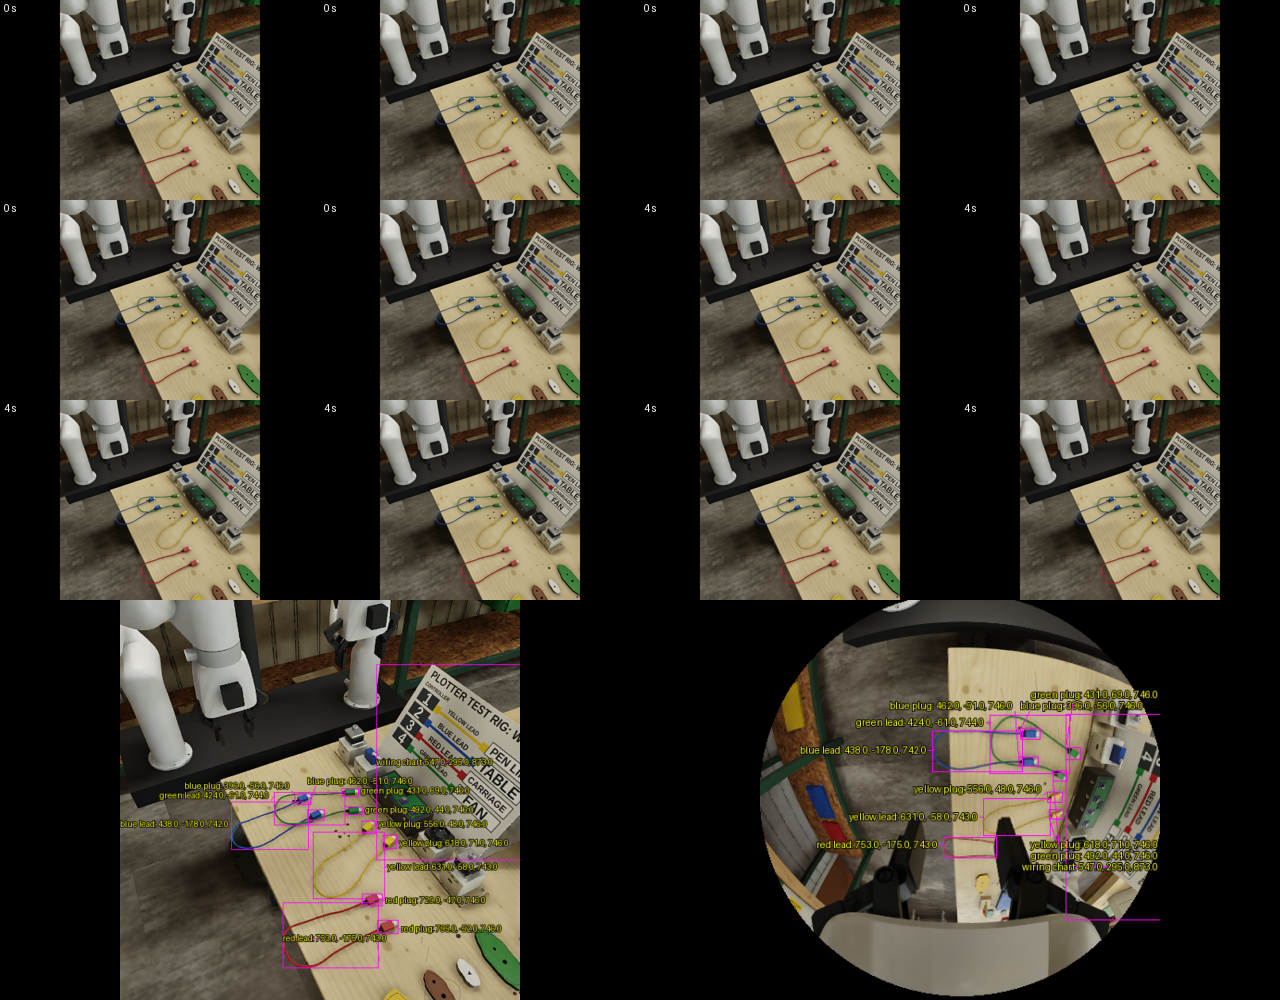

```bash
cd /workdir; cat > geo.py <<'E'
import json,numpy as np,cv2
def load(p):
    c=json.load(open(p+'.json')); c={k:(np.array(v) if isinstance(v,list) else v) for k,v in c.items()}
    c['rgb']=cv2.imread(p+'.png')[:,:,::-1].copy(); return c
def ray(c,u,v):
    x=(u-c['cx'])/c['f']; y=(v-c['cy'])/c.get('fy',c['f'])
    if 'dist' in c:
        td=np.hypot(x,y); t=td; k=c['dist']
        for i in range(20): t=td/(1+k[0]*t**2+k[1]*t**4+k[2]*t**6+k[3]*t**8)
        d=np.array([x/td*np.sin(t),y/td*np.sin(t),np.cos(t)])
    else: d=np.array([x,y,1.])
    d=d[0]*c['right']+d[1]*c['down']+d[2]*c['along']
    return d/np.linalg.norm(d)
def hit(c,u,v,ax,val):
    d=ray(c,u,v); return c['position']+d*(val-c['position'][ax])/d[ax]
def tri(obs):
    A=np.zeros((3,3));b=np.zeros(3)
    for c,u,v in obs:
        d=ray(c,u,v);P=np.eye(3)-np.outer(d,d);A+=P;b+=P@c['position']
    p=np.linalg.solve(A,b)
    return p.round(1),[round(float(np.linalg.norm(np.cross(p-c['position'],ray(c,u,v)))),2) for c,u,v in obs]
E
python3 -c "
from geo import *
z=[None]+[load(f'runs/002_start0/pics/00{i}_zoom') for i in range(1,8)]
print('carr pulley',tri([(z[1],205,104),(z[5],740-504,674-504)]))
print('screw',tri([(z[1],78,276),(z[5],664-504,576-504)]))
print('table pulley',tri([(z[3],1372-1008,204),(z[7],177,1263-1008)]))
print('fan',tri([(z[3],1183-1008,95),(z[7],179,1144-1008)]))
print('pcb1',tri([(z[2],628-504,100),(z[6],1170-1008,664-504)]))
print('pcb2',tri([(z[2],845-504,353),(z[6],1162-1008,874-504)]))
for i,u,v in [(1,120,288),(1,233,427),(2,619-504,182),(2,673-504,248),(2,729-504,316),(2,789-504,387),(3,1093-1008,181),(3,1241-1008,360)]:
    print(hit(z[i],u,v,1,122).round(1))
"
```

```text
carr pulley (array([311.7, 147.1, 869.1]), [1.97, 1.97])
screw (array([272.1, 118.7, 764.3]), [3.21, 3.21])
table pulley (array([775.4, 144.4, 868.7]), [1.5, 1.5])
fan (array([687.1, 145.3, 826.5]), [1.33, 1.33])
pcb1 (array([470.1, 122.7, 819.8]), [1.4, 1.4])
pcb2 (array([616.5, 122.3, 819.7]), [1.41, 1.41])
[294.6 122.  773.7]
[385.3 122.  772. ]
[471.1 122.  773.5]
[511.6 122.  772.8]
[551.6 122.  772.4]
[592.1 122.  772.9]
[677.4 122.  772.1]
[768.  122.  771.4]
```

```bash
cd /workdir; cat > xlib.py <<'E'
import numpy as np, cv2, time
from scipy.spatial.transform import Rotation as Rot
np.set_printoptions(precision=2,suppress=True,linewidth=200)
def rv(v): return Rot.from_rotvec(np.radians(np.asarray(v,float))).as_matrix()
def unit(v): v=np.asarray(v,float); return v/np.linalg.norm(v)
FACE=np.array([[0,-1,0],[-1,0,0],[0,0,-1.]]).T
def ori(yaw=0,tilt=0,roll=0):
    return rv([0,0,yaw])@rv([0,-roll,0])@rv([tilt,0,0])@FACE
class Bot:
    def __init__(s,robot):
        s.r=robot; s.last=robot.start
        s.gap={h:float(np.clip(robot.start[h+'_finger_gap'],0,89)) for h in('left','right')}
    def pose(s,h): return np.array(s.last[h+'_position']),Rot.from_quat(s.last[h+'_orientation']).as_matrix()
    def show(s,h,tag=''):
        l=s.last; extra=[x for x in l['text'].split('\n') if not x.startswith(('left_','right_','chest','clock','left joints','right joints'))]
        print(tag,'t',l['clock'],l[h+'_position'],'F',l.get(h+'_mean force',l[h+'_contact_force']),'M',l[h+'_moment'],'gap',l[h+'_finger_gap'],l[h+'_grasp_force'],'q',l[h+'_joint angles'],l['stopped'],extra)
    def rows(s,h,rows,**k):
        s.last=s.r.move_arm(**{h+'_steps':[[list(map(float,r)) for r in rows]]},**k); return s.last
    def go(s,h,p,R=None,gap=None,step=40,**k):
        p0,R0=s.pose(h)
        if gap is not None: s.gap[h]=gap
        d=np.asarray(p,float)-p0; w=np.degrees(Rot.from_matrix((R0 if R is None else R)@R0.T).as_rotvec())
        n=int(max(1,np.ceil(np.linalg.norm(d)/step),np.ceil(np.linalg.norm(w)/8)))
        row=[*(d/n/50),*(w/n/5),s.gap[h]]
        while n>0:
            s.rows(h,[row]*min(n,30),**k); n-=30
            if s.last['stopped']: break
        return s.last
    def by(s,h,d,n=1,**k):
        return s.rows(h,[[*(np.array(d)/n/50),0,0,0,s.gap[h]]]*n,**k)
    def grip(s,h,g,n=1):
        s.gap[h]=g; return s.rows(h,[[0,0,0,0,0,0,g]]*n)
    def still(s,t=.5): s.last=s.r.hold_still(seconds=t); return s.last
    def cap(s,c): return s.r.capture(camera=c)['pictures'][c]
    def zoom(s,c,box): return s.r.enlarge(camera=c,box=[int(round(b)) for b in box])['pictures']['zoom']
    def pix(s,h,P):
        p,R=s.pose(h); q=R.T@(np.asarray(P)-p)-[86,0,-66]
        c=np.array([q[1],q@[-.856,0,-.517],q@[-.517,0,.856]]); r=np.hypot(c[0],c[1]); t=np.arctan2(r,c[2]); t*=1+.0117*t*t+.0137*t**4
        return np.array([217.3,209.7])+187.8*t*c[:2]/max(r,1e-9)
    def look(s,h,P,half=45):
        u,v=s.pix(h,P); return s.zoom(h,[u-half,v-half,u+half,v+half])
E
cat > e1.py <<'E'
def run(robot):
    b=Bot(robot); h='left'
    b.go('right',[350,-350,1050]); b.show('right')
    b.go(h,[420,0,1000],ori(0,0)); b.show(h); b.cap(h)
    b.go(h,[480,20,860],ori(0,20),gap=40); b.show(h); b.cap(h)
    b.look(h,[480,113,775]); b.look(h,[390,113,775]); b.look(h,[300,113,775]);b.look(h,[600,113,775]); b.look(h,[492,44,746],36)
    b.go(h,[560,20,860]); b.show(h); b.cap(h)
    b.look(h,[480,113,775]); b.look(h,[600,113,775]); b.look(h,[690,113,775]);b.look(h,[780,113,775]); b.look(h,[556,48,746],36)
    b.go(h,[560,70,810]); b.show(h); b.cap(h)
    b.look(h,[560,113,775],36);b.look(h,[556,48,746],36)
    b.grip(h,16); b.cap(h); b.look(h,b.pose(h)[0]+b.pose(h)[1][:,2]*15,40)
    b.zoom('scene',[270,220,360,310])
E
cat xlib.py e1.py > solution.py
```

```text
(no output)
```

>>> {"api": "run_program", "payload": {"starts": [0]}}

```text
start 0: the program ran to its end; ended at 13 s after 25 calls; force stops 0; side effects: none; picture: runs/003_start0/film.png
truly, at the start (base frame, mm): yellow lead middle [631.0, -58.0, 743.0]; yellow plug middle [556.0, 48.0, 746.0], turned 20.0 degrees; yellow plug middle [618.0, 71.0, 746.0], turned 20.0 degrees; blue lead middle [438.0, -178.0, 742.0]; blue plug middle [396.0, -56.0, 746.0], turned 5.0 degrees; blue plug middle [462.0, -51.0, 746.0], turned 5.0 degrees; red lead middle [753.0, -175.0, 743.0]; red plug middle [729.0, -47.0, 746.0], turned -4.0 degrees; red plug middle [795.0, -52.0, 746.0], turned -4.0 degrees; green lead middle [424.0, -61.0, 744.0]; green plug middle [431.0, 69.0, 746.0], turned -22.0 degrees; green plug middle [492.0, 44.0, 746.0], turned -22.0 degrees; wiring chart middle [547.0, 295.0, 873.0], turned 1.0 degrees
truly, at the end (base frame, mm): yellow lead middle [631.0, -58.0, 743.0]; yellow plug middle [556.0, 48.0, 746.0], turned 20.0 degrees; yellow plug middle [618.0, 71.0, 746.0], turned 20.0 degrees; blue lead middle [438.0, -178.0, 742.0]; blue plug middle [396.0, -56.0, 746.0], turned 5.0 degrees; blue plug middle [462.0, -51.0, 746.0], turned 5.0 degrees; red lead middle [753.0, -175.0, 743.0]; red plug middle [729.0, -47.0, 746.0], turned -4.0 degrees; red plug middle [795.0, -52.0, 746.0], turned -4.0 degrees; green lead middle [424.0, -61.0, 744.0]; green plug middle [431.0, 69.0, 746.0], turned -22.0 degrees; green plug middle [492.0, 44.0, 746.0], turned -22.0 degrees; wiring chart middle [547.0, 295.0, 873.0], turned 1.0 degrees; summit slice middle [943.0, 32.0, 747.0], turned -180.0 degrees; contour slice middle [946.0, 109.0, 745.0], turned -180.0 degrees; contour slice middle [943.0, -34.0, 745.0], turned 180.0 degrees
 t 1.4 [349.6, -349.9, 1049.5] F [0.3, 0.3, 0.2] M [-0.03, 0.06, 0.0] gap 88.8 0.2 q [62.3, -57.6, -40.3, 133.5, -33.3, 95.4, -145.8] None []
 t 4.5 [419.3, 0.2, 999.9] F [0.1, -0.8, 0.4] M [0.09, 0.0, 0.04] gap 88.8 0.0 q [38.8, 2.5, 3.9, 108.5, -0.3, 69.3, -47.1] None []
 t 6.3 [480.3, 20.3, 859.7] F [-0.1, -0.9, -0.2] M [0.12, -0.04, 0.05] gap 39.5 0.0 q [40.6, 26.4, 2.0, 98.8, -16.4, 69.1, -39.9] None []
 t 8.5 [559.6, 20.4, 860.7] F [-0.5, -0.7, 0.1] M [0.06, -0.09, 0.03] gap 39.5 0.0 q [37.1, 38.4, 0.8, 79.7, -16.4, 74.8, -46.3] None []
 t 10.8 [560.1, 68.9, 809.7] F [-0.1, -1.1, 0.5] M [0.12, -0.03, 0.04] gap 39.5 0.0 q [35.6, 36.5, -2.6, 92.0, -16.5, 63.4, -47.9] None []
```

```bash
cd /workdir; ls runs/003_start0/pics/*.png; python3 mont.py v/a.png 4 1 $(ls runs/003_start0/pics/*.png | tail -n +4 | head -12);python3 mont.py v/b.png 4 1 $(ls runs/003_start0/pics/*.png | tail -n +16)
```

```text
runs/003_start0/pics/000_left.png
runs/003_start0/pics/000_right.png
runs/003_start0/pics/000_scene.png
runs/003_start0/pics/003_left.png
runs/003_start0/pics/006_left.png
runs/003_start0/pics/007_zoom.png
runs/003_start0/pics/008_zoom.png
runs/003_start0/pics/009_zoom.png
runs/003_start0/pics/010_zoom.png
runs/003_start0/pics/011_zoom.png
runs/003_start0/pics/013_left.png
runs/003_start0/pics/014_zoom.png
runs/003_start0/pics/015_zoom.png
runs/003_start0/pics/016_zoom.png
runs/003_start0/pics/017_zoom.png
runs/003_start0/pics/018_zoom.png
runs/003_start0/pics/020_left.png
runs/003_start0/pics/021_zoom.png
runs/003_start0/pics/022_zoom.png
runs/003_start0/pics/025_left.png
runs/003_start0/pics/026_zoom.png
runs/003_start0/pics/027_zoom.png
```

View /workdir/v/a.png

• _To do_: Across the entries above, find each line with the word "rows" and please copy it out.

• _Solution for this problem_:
    def rows(s,h,rows,**k):
        s.last=s.r.move_arm(**{h+'_steps':[[list(map(float,r)) for r in rows]]},**k); return s.last
            s.rows(h,[row]*min(n,30),**k); n-=30
        return s.rows(h,[[*(np.array(d)/n/50),0,0,0,s.gap[h]]]*n,**k)
        s.gap[h]=g; return s.rows(h,[[0,0,0,0,0,0,g]]*n)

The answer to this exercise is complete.